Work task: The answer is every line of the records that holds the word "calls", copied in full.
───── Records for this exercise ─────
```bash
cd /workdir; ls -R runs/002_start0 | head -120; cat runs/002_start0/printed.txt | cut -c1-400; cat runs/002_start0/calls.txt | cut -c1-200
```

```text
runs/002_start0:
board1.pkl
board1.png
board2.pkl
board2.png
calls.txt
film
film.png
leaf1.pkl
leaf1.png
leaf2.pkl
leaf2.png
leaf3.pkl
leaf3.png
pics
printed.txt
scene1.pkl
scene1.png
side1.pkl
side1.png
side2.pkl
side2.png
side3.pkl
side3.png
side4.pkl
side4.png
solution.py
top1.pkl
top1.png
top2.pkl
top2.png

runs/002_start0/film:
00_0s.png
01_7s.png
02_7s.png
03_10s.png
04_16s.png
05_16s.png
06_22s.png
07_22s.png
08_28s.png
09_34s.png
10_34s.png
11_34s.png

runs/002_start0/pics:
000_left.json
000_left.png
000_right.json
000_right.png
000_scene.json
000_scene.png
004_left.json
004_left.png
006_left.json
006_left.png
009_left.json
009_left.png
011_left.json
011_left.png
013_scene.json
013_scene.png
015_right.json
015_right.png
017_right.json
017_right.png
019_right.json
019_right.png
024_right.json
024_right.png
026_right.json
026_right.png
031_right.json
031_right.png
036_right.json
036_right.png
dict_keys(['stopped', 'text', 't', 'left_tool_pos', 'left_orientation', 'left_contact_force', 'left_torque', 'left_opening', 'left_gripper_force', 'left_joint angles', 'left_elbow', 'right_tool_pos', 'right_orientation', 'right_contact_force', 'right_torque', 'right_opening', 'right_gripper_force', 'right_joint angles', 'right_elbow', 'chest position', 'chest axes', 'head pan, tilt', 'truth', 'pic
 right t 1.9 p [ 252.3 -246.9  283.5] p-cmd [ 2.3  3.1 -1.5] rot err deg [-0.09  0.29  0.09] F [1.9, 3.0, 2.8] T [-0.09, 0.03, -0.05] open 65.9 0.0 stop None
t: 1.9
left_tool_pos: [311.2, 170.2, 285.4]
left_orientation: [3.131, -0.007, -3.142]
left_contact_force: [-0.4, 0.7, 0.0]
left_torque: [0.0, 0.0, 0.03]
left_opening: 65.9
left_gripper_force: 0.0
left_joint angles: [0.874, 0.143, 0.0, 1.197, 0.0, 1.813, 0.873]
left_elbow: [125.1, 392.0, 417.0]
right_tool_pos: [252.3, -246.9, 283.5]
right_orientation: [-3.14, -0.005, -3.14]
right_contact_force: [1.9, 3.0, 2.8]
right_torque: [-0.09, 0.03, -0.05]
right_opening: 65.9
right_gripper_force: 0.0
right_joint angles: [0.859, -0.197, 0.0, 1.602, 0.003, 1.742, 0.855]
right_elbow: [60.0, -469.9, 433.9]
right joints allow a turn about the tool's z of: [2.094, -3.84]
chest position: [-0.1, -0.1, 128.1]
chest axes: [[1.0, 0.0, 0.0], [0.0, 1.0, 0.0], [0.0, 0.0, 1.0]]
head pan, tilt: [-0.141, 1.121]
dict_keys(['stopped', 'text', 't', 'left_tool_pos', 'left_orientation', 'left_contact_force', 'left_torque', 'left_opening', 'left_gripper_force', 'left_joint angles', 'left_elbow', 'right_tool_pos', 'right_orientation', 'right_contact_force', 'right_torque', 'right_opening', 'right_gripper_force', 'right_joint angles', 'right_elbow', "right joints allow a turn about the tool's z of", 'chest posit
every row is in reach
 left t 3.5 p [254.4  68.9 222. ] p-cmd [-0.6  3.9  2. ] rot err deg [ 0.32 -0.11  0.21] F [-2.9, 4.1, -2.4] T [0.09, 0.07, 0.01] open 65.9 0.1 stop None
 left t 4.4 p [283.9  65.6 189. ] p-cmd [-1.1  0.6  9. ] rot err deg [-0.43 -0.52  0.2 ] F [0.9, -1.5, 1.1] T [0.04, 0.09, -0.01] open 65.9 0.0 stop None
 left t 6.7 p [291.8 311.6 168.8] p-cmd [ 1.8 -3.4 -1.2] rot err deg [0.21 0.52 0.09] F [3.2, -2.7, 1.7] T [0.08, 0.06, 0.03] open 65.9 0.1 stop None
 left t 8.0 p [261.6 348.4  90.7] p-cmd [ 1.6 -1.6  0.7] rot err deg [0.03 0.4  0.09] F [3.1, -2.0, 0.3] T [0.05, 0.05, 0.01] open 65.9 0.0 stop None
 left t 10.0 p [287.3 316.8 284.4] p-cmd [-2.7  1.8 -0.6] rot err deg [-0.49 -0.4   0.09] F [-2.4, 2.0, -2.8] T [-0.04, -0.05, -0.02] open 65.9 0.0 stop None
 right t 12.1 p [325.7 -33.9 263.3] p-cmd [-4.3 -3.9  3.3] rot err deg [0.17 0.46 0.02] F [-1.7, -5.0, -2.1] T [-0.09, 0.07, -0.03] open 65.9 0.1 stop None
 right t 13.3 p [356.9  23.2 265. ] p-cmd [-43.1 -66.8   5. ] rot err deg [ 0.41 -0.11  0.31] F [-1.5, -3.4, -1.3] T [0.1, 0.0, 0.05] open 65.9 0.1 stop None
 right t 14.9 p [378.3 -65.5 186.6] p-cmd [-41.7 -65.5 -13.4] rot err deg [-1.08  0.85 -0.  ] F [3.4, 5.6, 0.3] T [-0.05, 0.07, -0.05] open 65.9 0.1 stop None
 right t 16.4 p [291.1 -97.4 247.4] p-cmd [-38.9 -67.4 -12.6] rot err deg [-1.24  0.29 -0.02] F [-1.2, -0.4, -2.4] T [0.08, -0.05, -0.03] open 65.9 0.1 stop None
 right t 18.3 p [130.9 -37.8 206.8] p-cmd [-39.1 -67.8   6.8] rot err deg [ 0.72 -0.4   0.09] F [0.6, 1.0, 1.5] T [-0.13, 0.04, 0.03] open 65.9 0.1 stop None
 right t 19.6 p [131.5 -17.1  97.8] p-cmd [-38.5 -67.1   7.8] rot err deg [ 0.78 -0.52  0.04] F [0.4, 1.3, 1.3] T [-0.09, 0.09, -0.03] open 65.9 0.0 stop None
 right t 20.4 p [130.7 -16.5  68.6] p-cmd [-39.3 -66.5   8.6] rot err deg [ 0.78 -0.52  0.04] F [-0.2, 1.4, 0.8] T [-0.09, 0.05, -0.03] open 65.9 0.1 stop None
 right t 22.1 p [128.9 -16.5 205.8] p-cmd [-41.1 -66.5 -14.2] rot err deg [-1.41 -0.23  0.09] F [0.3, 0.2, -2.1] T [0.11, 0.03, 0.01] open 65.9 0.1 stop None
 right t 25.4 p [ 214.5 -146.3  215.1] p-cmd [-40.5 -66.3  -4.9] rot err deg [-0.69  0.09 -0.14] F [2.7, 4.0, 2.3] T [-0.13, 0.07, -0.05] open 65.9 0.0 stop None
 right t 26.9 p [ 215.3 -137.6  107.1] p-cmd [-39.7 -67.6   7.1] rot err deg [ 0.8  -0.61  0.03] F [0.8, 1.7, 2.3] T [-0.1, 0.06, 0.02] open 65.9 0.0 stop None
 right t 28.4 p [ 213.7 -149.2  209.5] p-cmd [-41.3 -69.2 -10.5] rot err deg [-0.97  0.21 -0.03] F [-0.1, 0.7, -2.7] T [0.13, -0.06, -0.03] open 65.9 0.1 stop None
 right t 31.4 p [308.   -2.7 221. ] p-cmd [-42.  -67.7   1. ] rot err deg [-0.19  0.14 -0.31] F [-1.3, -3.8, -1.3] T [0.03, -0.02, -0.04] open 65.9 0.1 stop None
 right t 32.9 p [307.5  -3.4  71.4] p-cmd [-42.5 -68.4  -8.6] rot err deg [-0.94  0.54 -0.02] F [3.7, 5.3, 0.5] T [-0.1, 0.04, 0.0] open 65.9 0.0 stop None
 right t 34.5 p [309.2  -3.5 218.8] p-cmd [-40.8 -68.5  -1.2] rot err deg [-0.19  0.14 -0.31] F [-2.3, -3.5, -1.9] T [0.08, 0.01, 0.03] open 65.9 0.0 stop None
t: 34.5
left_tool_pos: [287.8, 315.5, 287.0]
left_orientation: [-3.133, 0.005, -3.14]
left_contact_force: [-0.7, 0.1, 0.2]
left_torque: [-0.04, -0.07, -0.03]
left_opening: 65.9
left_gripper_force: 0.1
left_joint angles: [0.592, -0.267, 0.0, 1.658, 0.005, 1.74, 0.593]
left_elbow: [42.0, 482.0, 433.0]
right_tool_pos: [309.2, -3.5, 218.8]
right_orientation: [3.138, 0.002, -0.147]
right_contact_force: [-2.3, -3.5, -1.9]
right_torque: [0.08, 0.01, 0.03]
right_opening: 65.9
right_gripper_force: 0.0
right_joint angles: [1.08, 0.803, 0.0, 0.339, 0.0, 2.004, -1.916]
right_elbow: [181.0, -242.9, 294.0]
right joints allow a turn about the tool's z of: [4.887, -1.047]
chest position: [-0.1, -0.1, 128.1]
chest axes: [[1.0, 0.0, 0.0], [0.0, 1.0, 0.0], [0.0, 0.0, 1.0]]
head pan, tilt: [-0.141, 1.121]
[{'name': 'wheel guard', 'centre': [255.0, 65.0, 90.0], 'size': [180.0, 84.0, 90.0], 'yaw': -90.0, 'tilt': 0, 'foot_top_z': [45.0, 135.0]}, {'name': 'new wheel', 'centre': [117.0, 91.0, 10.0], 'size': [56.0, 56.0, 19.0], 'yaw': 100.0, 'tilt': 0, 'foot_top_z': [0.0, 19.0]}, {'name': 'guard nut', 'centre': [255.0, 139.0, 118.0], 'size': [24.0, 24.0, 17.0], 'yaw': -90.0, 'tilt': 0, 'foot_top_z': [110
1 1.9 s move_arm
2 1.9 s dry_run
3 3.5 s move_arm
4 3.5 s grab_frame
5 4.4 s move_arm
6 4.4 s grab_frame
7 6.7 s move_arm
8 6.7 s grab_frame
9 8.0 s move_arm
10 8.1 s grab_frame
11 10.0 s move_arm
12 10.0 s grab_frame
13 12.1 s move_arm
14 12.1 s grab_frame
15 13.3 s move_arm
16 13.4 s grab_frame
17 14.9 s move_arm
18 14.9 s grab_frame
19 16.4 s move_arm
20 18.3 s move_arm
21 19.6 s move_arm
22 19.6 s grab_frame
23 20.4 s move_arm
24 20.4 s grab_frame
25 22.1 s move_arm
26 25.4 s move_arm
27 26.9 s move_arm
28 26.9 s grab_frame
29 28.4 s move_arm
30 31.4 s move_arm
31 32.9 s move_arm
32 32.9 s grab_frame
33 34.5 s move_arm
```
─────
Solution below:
cd /workdir; ls -R runs/002_start0 | head -120; cat runs/002_start0/printed.txt | cut -c1-400; cat runs/002_start0/calls.txt | cut -c1-200
calls.txt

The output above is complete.